Miracle at St Anna (2008)

The fact that Spike Lee’s Miracle at St Anna depicted the Nazi massacre of 560 Italian civilians in the Tuscan town of Sant'Anna di Stazzema in 1994 as an indirect result of an Italian partisan resistance fighter’s collaboration with the Nazis created a storm following the film’s press screening in Rome on 29th September 2008.

 The press, and partisan veteran organisations  who feared a ‘revisionist’ backlash, condemned the film as a misrepresentation of the facts.  

 The film’s writer, James McBride, was apologetic.   ‘This is a fictional story,’ he said, ‘The real question for me was how to make 'St. Anna' a reveal, because that is the craft of fiction.   I am very sorry if I have offended the partisans. I have enormous respect for them. As a black American, we understand what it's like for someone to tell your history, and they are not you.   But unfortunately, the history of World War II here in Italy is ours as well, and this was the best I could do

 Director Lee, however, was determinedly unapologetic: ‘I am not apologizing for anything. I think these questions are evidence that there is still a lot about your history during the war that you (Italians) have got to come to grips with.   This film is no clear picture of what happened.
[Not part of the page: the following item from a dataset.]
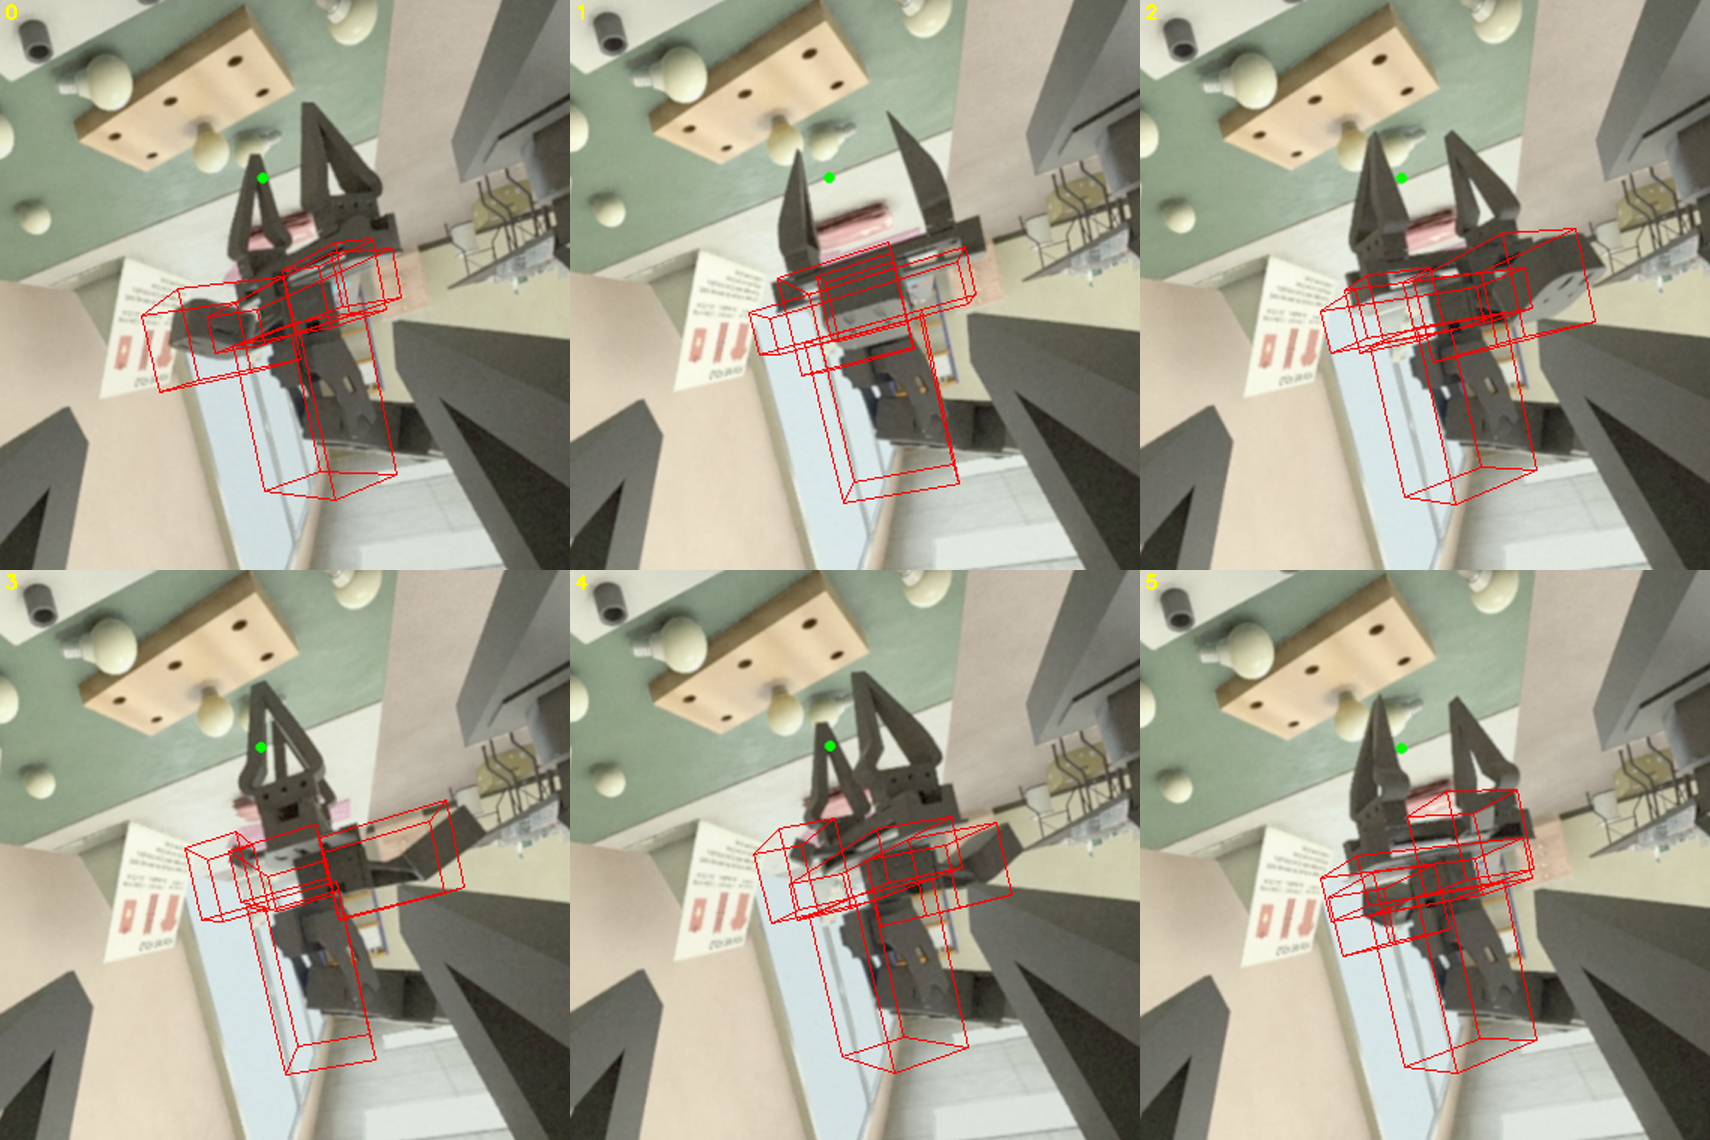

It is our interpretation, and I stand behind it.’

 The day after the premiere, the partisan veterans’ association Anpi accused Lee of producing a ‘travesty of history’ and announced that it planned to issue leaflets at the premiere of the film on 3rd October.

 On the 1st October, Time magazine’s website claimed that Lee and McBride had ignored a ruling by an Italian military tribunal in 2005 that there was no evidence that the massacre was sparked by the betrayal of members of the resistance.   Moreno Costa, a partisan who fought alongside the Buffalo Soldiers, a unit comprised entirely of African-Americans, said in an interview on the site that when he had met with Lee to discuss the troops the director had made no mention about the alleged betrayal.  Giovanni Cipollini, the head of a pro-resistance organisation, also claimed that Lee had turn down an offer he made to bring the director together with partisans who were present at the time.   Cipollini said, ‘When a famous director makes a major movie about a chapter in history, people will believe that his version is the truth.’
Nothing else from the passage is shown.